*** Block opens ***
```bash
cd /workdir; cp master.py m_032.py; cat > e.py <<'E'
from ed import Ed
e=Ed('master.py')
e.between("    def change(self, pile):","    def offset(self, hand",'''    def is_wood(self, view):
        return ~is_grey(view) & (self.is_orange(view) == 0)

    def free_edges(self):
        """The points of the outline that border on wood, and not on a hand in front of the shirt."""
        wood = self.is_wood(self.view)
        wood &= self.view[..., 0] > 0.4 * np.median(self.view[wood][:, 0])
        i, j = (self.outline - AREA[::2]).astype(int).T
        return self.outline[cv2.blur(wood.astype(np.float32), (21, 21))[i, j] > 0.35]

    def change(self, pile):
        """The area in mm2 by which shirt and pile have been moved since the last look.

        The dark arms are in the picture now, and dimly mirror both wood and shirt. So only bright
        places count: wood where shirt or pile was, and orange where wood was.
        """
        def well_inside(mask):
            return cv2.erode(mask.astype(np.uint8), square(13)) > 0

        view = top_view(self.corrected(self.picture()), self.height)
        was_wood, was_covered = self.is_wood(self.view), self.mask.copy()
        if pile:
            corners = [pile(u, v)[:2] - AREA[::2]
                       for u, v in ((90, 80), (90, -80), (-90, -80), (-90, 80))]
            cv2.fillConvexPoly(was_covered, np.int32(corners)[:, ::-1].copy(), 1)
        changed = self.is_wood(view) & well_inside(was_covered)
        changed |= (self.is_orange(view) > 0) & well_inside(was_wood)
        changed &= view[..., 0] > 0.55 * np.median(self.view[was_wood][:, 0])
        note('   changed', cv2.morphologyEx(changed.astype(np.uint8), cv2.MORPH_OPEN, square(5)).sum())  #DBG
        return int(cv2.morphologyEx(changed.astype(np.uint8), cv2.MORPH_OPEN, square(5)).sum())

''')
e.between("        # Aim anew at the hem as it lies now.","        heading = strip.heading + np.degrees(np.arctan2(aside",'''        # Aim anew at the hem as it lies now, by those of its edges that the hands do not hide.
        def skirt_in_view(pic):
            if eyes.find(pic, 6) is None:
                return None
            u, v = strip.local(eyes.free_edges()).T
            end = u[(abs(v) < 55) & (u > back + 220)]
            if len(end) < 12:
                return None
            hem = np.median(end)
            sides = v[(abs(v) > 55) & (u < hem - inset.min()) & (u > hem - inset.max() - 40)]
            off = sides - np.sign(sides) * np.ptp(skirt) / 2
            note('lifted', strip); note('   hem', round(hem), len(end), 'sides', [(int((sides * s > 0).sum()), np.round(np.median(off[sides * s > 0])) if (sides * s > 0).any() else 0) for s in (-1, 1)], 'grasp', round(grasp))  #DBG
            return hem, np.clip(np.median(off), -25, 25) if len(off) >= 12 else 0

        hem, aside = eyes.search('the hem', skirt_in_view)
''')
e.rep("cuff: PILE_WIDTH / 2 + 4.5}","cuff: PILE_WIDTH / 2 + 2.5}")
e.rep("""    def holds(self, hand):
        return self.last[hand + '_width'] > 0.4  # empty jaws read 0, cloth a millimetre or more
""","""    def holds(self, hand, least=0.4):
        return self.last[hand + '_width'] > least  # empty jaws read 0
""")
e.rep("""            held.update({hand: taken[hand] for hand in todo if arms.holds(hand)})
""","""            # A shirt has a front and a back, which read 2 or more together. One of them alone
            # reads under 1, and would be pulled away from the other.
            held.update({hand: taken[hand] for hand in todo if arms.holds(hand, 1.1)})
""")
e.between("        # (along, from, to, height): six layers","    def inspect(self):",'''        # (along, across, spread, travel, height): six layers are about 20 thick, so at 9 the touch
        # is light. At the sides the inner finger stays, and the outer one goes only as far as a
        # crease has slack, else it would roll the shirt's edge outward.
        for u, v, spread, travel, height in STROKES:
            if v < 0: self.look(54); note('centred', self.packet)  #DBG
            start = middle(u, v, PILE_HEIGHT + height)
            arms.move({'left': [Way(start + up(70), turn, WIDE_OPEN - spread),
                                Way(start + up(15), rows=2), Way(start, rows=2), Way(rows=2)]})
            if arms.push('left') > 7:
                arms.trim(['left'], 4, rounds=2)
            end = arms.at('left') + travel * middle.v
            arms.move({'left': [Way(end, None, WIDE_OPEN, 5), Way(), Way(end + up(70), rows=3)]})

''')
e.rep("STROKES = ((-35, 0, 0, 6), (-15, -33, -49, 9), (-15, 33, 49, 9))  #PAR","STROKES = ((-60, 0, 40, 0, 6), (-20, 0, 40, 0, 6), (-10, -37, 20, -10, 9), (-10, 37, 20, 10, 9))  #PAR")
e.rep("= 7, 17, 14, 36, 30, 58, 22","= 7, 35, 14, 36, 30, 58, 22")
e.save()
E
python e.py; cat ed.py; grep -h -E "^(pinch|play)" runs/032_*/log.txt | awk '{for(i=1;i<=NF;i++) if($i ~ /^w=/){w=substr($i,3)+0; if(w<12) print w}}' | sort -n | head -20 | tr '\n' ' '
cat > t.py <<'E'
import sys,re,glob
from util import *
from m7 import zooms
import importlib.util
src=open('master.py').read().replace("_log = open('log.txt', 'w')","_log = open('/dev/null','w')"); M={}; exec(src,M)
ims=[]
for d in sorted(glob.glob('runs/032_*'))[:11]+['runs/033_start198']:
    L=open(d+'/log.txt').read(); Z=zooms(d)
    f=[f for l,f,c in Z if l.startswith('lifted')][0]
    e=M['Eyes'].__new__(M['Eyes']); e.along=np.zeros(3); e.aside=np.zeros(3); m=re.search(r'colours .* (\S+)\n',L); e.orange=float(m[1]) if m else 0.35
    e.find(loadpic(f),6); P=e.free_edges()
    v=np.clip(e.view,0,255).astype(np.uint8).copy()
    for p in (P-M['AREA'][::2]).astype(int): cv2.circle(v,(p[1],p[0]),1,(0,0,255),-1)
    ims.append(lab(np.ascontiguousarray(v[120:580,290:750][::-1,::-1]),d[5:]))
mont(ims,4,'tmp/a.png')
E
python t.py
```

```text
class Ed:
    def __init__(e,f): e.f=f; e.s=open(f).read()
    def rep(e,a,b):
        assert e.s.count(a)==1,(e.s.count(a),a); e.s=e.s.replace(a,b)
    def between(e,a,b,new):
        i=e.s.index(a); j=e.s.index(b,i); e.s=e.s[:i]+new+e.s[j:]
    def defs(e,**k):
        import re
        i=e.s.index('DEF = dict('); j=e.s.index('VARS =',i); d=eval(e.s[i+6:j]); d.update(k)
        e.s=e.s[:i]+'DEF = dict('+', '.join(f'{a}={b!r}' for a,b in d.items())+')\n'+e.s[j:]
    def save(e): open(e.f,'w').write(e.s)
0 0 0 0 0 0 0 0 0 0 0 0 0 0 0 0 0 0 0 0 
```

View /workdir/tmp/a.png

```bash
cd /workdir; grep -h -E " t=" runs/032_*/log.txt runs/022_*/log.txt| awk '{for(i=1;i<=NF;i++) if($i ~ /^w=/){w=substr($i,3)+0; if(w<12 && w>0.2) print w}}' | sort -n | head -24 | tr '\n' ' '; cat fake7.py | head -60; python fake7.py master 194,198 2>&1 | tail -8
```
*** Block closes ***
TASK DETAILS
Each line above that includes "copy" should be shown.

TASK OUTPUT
        was_wood, was_covered = self.is_wood(self.view), self.mask.copy()
            cv2.fillConvexPoly(was_covered, np.int32(corners)[:, ::-1].copy(), 1)
    v=np.clip(e.view,0,255).astype(np.uint8).copy()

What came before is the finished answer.